It's official - I have posted my final International package - Christmas may begin. Having said that, it's not quite as easy as one might think to be ready for the reveling and perky for the turkey - I am living in Stepford after all.Last year having fallen foul of the UPS shipping idea - yes someone (who is clearly minted), did suggest that we UPS everything to ensure it got there on time, and yes, before you ask, it was ridiculously pricey and I was initially planning on boycotting gifts overseas this Christmas in the hope that UPS would see some crashing downturn in their profits compared to last year and be forced to fold.
This year however my plan was to use the more cost effective US postal service. However, what I thought would be a quick trip to the USPS a few days ago seems to have morphed me into a dissident insurgent who has had to use guerrilla tactics in order to get the job done.
My first attempt at the mission - which I promise you is probably akin to getting troops into Afghanistan, what with 5 large overweight packages and a mere 8 oversized envelopes stuffed to the brim with Abercrombie and J Crew booty - was a failure. A stylist knows how to give advice on what to wear but when it comes to actually buying for other people, my inner shopaholic takes over and I end up over egging the pudding slightly.
But back to the mission. I never cease to be amazed at the wonders of any government run office (whichever country it's in) - come the time of increased demand, it's staff seem to make a mental note to turn the battery power off and make for a go slow. Balancing 3 large parcels and striding through the doors of my first post office of choice - the 8.30am opening time seemed to have surreptitiously changed to 9am leaving me and a handful of brave souls scuffling around in an attempt at a queue, listening to the merry banter of the counter staff behind closed shutters.

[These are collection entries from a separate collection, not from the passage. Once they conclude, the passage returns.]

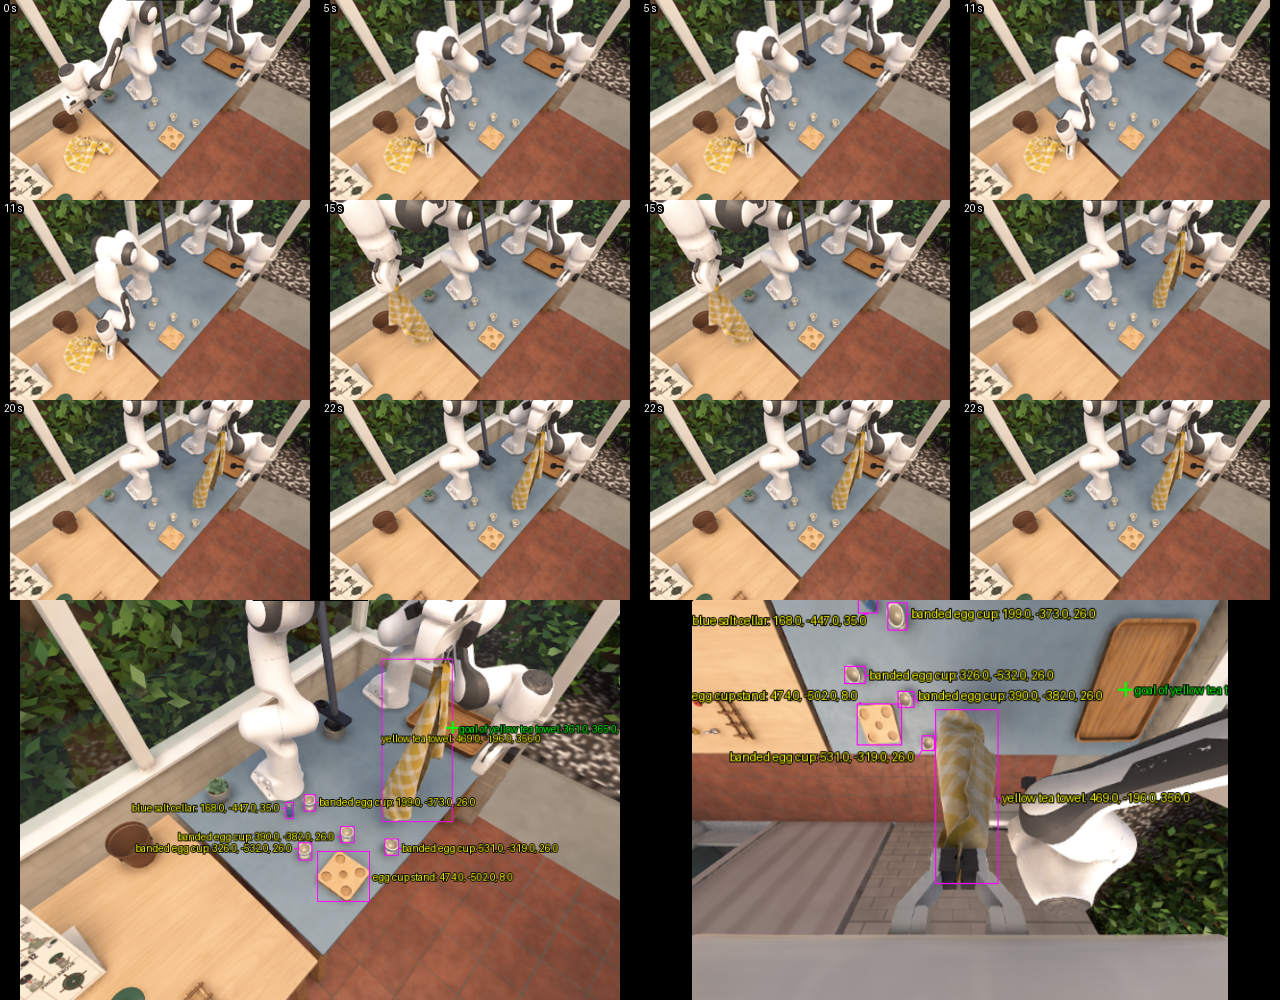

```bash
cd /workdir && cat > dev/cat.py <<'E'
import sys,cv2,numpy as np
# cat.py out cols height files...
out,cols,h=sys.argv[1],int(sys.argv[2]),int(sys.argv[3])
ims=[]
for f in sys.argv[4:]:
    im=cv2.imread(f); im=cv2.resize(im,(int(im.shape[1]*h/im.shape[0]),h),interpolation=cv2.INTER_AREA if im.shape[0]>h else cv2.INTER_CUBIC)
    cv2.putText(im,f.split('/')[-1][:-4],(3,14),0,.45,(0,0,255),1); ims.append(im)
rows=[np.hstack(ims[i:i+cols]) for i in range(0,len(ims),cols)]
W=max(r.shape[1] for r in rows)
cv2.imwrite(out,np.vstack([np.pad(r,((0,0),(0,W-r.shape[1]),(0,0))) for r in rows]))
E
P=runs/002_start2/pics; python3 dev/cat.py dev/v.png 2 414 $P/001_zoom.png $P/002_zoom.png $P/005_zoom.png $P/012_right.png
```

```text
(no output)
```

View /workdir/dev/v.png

A second attempt at the same post office later in the day clocked my post office time up by at least 3 seconds - spying a vast line of equally parcel laden folk I decided to cut and run.
So today having successfully made the gym to get those endorphins up to the right levels for my third sortie to the sorting office, I was initially feeling quite chipper. A first visit to discharge the smaller packages took a mere 20 minutes with an unusually fast handed postal guy.
Heading to the car to gather the final 3 larger parcels I noticed a Range Rover screech to a halt next to me - an equally gym attired Stepford wife bounced out and our eyes locked over the parcel tally - she had 4 huge parcels and was 2 steps closer to the Post Office door than me. It was time for radical tactics - I grabbed my 3 prized possessions and sprinted for the door - a quick glance behind me and 'score'! my adversary had dropped one of her parcels to the floor. I took the upper hand and bolted inside.
A mere 40 minutes later - and agreed, much grumbling and shoe shuffling behind me in the line that seemed to grow from one sad Stepford citizen to ten by the time I was done - my mission was accomplished and that Christmas spirit began to tingle.